I am sorry in advance if this sounds insensitive given how some are struggling but I don't know where else to post. I'm at £3 mil liquid now (mainly own business started at 20, if I sold this it would be a considerably higher number) and don't know what the hell I am doing with my life anymore.
Split from DP a few months ago, don't work anymore (I used to work as a medical doctor), spent christmas alone other than a visit to brother. It's almost like life is too easy now and there's no reason to get out of bed anymore, I have little passion for anything and I've still got another 60 years of this to go. When I was younger I was an extremely driven person but now I'm just a shadow of that.
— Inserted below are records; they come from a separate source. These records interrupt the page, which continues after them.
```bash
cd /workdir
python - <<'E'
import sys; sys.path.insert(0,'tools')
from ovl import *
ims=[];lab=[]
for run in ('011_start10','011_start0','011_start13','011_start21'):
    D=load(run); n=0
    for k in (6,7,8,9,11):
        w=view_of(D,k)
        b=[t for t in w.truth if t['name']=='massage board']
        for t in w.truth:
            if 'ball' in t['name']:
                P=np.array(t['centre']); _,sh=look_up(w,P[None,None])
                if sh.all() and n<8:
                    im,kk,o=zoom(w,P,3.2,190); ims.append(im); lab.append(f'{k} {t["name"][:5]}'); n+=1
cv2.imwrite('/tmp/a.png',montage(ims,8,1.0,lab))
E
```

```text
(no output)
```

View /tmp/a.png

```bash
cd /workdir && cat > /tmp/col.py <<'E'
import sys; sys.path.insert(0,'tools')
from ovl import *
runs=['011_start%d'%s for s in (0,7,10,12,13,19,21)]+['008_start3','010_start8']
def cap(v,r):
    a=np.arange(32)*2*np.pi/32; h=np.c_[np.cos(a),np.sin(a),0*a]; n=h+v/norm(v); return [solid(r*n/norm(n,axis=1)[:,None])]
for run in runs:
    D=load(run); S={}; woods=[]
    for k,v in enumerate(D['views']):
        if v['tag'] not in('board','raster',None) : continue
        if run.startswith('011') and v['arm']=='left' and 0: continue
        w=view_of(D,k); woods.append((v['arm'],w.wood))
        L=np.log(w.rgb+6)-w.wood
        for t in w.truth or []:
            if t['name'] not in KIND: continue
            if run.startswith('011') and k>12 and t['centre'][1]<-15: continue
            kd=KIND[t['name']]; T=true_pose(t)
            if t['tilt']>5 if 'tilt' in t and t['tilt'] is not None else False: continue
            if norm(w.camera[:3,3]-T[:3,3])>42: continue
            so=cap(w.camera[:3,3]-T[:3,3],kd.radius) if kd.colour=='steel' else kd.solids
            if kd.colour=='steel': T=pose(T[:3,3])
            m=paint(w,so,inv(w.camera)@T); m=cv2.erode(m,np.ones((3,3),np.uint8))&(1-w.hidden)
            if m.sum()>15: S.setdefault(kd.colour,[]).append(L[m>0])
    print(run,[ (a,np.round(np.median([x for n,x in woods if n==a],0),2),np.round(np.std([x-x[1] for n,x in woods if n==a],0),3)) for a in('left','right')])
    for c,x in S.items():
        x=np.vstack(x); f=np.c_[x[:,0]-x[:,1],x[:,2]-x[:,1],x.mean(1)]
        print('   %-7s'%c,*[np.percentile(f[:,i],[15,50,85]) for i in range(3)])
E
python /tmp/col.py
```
My childhood wasn't bad enough for me to be taken into care but it was terrible and I don't see them anymore. I'm only close to my brother who has always had mental health issues but they have worsened significantly since he was signed off with "fibromyalgia" and does nothing all day.
I want DC but am still in shock from my ex-leaving, it was related to money even though I never criticised/cared about his income at all (consultant dr so not low at all) he kept being insecure and making issues whenever I wanted to do anything expensive and pay for him. I am lucky to have close friends who don't care but have had plenty of nasty/catty responses from random people for no reason whatsoever.
I don't really know where I'm going but I just feel so lost. Wondering if there's anyone here who went through the same thing? Merry christmas.